WASHINGTON: Donald Trump a menacé mardi de "cesser tout commerce avec l'Espagne", lui reprochant son refus de laisser les Etats-Unis utiliser des bases militaires situées en Andalousie pour leur guerre contre l'Iran et ses dépenses militaires qu'il juge insuffisantes.

"Nous allons cesser tout commerce avec l'Espagne. Nous ne voulons pas entendre parler de l'Espagne", a déclaré le président américain depuis la Maison Blanche, où il reçoit le dirigeant d'un autre pays européen, le chancelier allemand Friedrich Merz.

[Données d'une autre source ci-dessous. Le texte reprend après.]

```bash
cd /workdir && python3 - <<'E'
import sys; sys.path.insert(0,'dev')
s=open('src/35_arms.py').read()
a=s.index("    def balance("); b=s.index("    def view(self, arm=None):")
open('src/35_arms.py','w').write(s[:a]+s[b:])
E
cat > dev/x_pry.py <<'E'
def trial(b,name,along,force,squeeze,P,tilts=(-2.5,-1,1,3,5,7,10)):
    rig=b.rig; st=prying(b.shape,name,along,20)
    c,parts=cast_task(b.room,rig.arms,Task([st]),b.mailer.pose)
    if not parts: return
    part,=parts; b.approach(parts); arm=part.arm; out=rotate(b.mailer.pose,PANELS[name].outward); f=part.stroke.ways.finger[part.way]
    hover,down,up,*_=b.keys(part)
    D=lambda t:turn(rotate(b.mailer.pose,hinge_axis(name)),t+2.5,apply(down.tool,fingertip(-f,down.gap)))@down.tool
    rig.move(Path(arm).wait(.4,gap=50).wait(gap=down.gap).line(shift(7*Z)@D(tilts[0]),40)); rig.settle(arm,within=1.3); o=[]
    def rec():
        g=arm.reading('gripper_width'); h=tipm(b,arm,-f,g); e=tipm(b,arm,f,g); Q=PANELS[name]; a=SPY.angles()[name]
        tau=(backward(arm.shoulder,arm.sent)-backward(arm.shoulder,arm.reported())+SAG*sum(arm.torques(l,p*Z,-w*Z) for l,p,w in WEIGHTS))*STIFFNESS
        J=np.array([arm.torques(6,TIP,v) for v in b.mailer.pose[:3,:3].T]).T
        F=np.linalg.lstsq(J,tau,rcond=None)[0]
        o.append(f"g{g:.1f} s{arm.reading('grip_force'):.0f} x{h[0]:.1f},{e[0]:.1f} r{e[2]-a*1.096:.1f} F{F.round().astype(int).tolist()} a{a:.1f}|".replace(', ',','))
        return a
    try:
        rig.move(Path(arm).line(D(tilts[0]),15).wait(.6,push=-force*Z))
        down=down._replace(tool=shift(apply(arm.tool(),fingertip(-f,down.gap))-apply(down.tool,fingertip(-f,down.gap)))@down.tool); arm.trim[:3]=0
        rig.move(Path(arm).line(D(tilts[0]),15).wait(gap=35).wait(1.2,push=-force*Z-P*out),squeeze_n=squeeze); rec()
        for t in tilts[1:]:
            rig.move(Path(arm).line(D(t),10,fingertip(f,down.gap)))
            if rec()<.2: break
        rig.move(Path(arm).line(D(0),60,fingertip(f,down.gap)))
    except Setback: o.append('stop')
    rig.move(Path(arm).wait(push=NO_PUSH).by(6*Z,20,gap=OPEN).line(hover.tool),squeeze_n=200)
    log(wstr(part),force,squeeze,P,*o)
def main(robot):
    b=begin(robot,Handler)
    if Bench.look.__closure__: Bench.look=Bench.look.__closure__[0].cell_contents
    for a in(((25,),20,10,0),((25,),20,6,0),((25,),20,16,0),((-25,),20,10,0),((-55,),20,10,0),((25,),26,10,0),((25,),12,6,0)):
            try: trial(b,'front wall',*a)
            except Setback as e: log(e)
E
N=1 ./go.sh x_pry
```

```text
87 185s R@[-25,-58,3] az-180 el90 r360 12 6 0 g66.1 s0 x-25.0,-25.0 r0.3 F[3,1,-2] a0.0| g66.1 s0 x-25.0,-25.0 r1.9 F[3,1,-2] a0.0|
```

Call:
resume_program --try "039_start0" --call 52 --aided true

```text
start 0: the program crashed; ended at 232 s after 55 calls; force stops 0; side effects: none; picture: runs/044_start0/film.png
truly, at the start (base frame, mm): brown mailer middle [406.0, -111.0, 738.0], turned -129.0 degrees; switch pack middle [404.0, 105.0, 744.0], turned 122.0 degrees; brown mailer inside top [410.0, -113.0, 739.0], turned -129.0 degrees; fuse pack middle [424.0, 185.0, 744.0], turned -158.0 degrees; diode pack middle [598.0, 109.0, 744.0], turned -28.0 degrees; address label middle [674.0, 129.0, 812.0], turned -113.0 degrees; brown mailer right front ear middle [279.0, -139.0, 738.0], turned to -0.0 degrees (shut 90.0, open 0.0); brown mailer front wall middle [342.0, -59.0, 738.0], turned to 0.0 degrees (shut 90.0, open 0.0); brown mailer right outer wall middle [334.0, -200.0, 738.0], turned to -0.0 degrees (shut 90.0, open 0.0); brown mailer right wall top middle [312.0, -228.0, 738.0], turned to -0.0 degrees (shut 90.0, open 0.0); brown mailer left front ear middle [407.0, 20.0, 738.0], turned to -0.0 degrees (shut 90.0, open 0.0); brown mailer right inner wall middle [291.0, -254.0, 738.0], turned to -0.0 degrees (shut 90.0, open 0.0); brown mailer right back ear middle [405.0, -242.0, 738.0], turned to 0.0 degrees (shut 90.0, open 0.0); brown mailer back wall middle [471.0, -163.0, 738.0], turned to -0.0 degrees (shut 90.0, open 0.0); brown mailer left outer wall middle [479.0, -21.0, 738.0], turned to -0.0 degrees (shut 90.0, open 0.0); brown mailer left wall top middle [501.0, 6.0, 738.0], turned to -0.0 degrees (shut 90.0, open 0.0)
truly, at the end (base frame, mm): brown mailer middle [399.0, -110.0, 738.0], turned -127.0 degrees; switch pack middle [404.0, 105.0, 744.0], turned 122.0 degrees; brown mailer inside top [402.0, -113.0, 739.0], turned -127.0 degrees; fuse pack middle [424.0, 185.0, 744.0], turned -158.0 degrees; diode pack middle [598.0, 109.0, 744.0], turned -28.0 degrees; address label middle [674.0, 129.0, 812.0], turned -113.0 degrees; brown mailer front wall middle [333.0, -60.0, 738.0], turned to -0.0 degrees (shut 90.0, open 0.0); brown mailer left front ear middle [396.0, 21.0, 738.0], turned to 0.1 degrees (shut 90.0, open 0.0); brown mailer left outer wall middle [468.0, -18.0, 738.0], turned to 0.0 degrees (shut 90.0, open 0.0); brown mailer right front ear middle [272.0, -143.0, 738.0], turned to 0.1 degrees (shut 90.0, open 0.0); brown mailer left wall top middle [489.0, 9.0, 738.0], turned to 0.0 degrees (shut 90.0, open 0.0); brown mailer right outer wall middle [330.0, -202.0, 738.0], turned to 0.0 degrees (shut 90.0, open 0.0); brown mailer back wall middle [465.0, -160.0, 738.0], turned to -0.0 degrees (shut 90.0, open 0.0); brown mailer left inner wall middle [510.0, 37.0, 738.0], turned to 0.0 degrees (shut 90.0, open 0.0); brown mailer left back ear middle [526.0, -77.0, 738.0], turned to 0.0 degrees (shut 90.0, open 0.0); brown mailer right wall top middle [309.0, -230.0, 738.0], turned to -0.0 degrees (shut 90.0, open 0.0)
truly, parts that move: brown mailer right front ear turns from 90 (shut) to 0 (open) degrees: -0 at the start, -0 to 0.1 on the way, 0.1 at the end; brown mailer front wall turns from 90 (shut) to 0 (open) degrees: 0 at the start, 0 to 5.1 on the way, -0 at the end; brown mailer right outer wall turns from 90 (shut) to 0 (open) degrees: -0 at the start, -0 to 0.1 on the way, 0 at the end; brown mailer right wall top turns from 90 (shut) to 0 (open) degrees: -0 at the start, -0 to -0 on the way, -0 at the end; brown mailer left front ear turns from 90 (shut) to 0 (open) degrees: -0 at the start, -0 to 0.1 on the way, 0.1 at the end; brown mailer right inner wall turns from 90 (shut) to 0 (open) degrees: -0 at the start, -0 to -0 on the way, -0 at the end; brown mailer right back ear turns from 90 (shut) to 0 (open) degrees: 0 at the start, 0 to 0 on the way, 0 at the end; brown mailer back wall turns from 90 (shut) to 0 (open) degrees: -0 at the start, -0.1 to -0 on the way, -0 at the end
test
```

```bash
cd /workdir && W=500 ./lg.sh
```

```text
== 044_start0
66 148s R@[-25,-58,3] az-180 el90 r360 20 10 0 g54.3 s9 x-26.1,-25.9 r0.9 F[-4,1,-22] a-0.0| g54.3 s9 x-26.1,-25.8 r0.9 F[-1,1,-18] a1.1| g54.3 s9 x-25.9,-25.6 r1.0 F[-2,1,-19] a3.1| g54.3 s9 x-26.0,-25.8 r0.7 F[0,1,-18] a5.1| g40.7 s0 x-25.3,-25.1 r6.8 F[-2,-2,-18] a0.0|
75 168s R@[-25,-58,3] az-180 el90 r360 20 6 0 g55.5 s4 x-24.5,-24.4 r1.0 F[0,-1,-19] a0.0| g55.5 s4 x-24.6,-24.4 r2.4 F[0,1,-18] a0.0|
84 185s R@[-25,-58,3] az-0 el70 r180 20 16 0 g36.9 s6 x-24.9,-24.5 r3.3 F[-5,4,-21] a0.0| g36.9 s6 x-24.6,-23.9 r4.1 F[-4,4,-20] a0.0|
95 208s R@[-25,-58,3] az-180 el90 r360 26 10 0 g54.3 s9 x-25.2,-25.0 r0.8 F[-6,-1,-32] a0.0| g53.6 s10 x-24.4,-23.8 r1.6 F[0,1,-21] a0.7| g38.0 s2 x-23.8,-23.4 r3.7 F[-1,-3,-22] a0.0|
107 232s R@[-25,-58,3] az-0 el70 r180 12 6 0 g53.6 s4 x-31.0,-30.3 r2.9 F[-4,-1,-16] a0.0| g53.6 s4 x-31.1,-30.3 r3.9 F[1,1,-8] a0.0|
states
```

"L'Espagne a été terrible", a attaqué Donald Trump, en reprochant au gouvernement socialiste de Pedro Sanchez de refuser à l'aviation américaine l'accès à des bases militaires situées dans le sud du pays pour sa campagne militaire contre l'Iran.

"C'est le seul pays de l'Otan qui n'a pas accepté de consacrer 5%" de son PIB à des dépenses en matière de Défense, comme le veut le nouvel objectif de l'Otan poussé par Washington, a-t-il aussi rappelé.

"L'Espagne a été très, très peu coopérative", a encore regretté Donald Trump.

Dans une conférence de presse donnée plus tôt dans la journée, le ministre des Affaires étrangères espagnol José Manuel Albares a déclaré n'avoir "eu aucune conversation avec aucun représentant nord-américain, ni aucune demande" au sujet des bases militaires de Rota et Moron.

"Nous n'avons reçu aucune plainte", a-t-il insisté.

"Les bases que nous utilisons conjointement avec les États-Unis sont des bases sous souveraineté espagnole", a rappelé le ministre. "Et c'est dans le cadre de notre souveraineté et du traité signé avec les Etats-Unis qu'elles peuvent être utilisées."